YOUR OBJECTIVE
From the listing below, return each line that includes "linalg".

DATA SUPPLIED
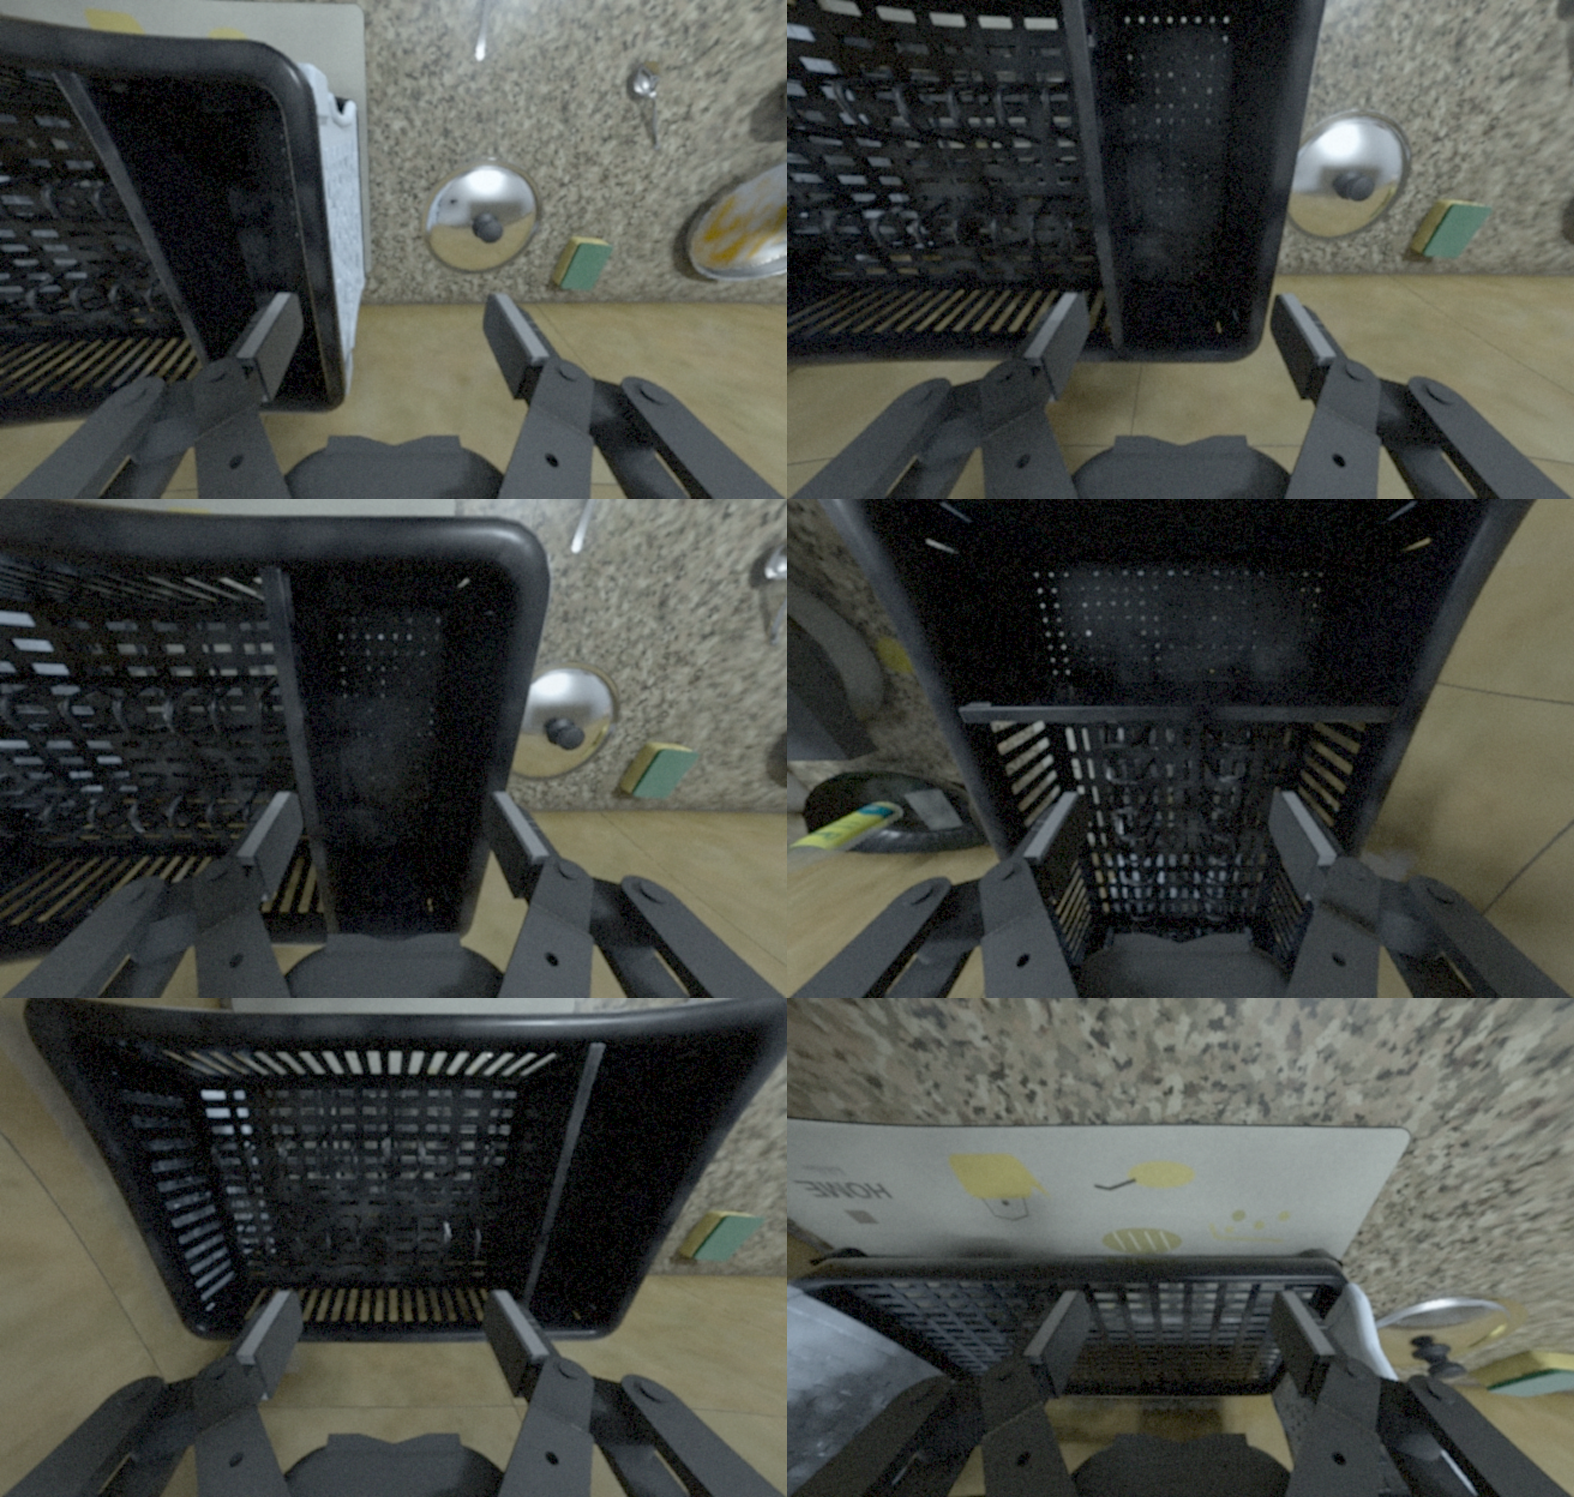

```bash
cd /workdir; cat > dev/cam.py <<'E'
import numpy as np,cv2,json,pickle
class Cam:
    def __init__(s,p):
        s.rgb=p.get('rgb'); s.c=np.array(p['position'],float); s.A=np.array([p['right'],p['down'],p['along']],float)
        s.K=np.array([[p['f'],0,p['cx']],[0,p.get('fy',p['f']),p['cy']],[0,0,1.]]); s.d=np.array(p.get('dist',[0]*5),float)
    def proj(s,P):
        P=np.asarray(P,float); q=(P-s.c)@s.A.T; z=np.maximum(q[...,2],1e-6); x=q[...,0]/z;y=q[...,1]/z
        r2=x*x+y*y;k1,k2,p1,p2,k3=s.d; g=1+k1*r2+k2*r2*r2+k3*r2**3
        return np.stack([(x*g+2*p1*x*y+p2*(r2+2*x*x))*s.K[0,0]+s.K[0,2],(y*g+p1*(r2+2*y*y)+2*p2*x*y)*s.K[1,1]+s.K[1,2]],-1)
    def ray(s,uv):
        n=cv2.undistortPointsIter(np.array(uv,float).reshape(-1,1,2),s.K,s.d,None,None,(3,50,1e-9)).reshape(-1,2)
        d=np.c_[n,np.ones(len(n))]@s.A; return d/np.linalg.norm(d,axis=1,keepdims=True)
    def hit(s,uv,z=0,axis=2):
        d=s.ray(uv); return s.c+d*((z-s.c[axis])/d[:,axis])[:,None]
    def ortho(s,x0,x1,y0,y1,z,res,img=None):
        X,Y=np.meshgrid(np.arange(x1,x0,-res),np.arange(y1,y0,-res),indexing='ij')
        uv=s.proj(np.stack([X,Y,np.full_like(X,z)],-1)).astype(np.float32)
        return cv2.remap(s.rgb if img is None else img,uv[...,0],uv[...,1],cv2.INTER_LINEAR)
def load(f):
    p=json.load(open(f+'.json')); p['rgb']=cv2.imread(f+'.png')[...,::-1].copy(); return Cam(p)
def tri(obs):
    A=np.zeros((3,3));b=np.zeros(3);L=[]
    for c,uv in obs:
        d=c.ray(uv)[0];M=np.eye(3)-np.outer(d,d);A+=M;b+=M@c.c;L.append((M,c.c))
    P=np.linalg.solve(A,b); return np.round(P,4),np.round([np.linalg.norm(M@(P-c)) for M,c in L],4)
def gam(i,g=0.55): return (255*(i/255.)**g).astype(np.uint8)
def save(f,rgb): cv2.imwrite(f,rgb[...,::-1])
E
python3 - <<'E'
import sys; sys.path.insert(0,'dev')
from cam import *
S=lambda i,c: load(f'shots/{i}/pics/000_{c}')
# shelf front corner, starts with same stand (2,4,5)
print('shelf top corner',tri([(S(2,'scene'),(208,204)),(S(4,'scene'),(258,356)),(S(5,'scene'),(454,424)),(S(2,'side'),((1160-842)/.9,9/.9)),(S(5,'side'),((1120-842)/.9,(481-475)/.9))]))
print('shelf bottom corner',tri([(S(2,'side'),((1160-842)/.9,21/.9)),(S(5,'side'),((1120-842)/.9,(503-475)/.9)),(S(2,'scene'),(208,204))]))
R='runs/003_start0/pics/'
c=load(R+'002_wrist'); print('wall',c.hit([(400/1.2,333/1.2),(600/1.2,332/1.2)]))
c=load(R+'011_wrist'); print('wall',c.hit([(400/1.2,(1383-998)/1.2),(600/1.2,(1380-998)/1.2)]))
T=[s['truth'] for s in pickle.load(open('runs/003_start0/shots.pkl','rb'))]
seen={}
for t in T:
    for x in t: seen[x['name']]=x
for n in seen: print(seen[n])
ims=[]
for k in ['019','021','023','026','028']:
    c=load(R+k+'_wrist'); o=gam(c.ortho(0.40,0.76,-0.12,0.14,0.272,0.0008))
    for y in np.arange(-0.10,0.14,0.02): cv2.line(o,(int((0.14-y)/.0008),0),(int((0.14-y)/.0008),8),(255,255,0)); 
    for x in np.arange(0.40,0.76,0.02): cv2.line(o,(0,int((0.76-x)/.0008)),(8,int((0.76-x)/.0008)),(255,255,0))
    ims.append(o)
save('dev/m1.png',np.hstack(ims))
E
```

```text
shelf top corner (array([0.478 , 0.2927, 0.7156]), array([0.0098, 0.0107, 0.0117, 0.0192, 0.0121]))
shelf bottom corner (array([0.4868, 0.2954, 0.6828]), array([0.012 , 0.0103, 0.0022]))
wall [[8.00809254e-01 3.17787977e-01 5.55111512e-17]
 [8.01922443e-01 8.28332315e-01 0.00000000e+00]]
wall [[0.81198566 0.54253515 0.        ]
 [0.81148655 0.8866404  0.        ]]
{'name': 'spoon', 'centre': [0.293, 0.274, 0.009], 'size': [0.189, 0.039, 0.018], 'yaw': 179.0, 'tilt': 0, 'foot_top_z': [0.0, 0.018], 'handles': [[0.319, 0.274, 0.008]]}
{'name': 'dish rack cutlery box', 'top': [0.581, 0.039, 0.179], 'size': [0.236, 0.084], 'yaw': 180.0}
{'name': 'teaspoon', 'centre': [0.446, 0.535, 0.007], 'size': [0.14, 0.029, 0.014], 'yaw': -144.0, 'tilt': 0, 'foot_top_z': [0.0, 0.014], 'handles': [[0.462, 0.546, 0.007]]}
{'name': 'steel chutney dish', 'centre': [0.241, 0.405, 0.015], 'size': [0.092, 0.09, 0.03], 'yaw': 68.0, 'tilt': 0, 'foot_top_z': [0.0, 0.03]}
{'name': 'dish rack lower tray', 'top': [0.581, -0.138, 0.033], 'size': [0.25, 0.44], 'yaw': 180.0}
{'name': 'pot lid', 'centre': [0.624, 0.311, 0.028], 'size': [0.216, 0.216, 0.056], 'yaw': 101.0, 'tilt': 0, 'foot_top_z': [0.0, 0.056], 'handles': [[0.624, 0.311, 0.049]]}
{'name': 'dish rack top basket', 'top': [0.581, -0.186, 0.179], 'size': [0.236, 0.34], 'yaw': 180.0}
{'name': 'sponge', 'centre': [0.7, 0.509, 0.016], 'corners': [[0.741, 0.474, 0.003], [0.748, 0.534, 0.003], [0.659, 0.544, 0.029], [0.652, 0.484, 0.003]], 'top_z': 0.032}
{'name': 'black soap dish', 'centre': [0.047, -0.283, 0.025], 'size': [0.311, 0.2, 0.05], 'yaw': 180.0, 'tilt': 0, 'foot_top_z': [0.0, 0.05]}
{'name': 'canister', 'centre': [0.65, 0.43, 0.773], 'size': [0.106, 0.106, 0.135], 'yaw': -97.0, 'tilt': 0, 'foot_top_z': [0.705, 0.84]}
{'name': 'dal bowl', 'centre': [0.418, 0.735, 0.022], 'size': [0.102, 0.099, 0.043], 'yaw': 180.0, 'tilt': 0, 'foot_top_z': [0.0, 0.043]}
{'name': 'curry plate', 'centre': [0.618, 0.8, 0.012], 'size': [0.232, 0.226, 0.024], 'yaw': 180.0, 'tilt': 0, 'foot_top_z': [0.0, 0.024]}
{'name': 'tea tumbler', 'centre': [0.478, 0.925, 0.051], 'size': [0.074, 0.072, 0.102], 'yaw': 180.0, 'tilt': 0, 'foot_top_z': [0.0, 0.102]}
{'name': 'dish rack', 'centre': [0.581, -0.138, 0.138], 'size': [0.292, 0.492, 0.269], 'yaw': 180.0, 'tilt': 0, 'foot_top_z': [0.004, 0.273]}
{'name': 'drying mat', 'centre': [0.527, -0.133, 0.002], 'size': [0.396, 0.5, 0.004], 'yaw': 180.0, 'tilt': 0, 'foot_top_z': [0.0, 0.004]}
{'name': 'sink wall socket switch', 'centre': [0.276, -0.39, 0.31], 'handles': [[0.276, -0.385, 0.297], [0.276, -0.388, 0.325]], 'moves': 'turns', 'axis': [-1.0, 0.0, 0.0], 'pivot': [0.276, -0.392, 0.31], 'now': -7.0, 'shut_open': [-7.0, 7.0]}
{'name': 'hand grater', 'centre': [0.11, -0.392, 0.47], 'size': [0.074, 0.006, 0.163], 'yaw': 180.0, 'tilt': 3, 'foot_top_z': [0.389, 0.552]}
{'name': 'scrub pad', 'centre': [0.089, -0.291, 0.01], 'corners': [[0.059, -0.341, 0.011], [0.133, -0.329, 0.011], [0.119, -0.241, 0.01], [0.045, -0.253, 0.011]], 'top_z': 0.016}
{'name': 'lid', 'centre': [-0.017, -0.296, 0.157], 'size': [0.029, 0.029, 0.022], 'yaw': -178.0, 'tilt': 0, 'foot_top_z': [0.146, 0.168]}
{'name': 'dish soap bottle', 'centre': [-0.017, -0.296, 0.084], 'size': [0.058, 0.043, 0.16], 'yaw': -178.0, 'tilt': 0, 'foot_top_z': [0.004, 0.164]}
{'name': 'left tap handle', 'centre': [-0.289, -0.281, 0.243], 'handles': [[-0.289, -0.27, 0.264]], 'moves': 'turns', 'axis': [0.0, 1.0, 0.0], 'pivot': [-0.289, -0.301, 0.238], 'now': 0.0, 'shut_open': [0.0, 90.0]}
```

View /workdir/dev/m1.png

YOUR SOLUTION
        d=np.c_[n,np.ones(len(n))]@s.A; return d/np.linalg.norm(d,axis=1,keepdims=True)
    P=np.linalg.solve(A,b); return np.round(P,4),np.round([np.linalg.norm(M@(P-c)) for M,c in L],4)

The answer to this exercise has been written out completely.